I have two sons. Big on gaming, youngest plays for his uni in esports. So it has never stopped. How I dealt with it. After school there is a schedule, get changed, get food and a drink and a chat about your day, specifically what did you study in each subject, this can also spark conversations about it too. At a set time they start their homework and I was there to guide, suggest, whatever. At a certain time they were allowed tech but only if they gave their homework their best. Then family dinner again a set time so they knew the latest they could start a game that was timed. After dinner some family tv together and off again to game etc. Before school was watching the news and us talking about what was going on in the world in the kitchen whilst we ate breakfast.

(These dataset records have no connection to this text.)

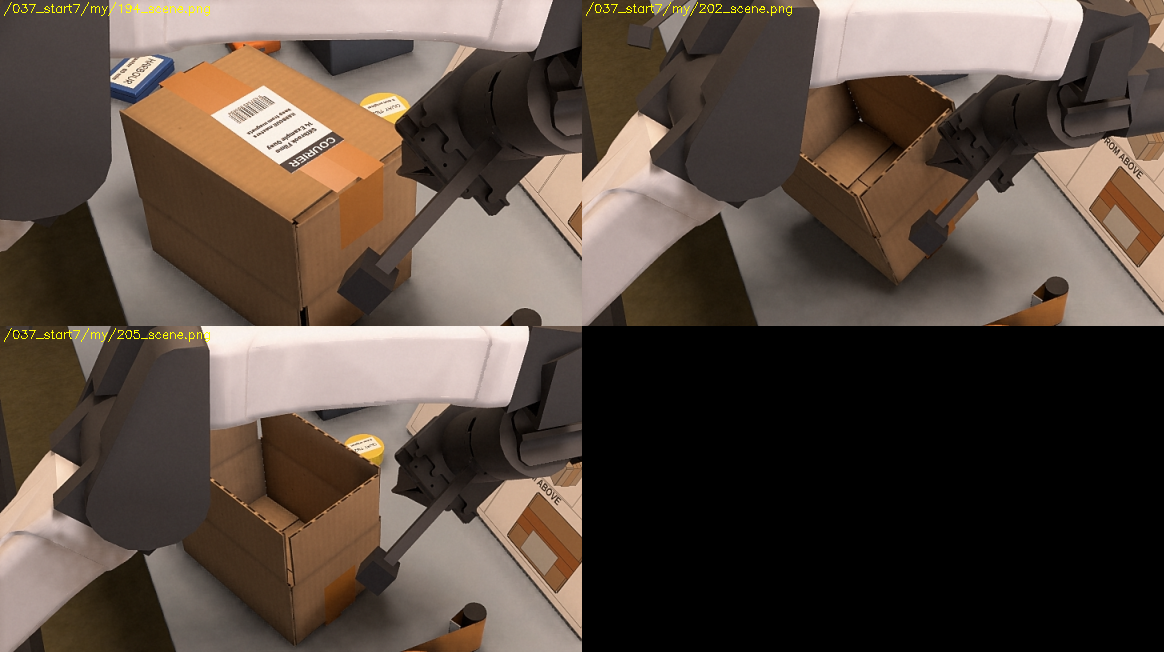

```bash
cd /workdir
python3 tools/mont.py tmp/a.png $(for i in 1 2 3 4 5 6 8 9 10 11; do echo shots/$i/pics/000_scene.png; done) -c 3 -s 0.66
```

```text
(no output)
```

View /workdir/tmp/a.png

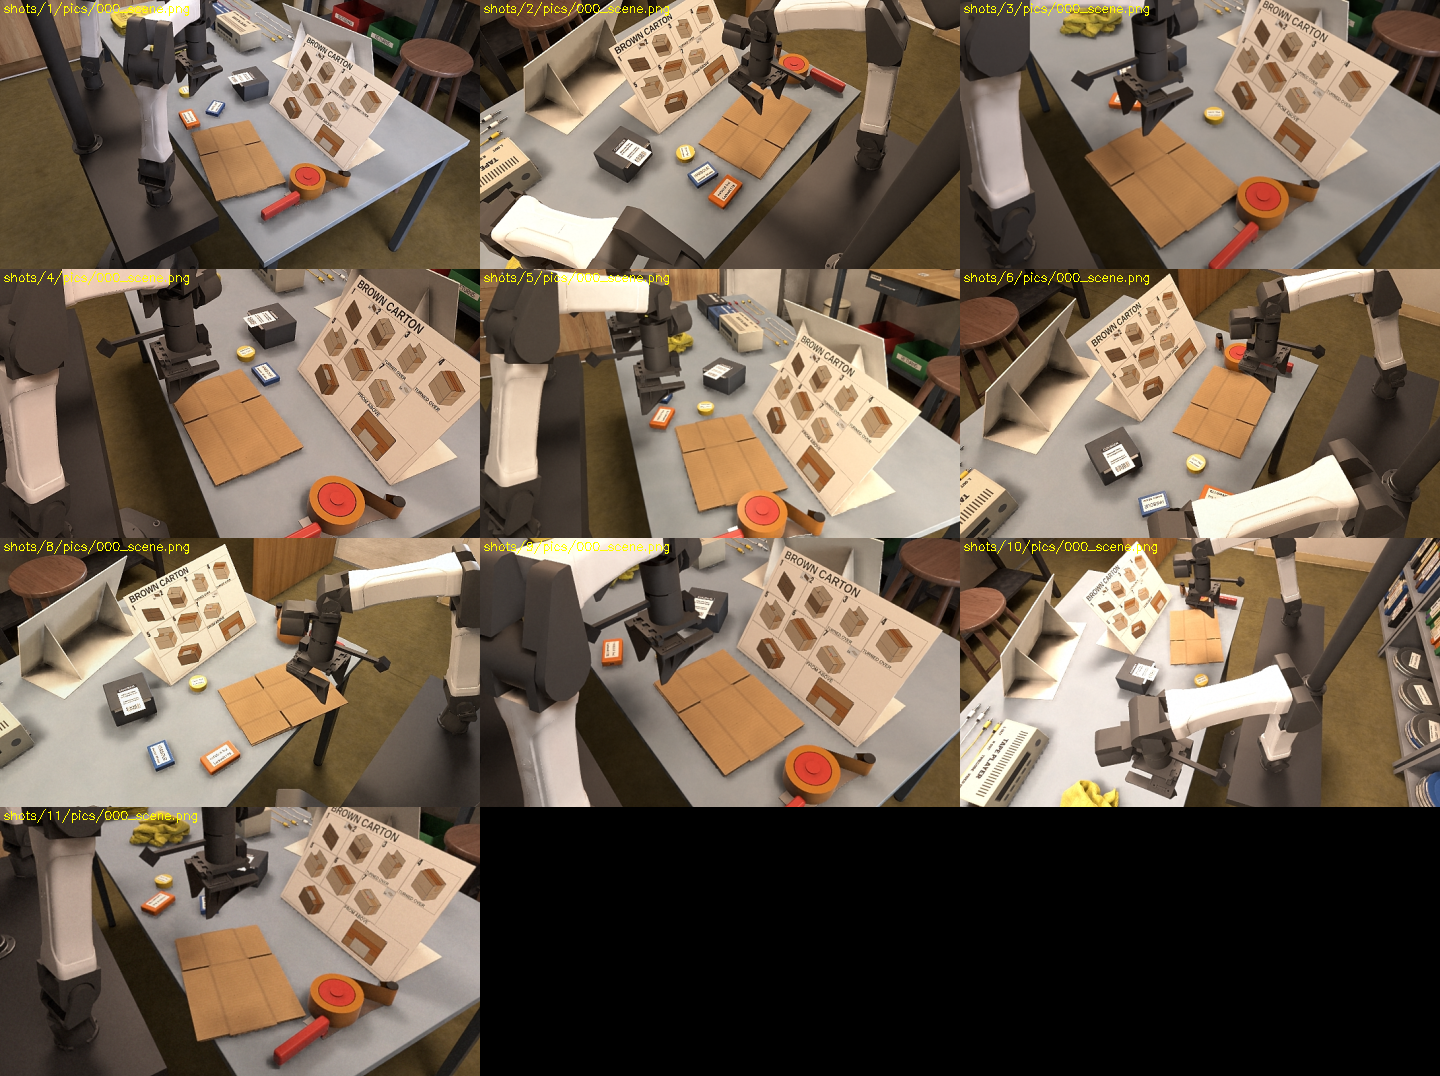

I do agree that Fortnite was a particular trigger for bad behaviour. But we talked about it, like they were adults. You tell him what you observe, I can see that Fortnite makes you feel frustrated, what do you think you can do about that? What can I help you with? Let him figure it out.
Also tell him you understand that it is hard to stop the game even more so if it is open ended like Minecraft, there is no end of game. Ask him to come up with a screen time schedule that he thinks is fair and corresponds with his mates playing too. Then look over it, see what he is suggesting. For mine they did chores too, dishwasher in the morning and emptying bins, plus stripping their beds etc. All this behaviour facilitated them choosing what they wanted to do with their free time, which of course is being online.
We had sit down talks at the table for anyone including parents to air their grievances in a positive manner so instead of I hate it when this happens, more I would like it if that happens instead, name the behaviour you want to see. The children felt empowered to ask for table talk and request later bedtimes, or a phone upgrade, whatever. It worked for us.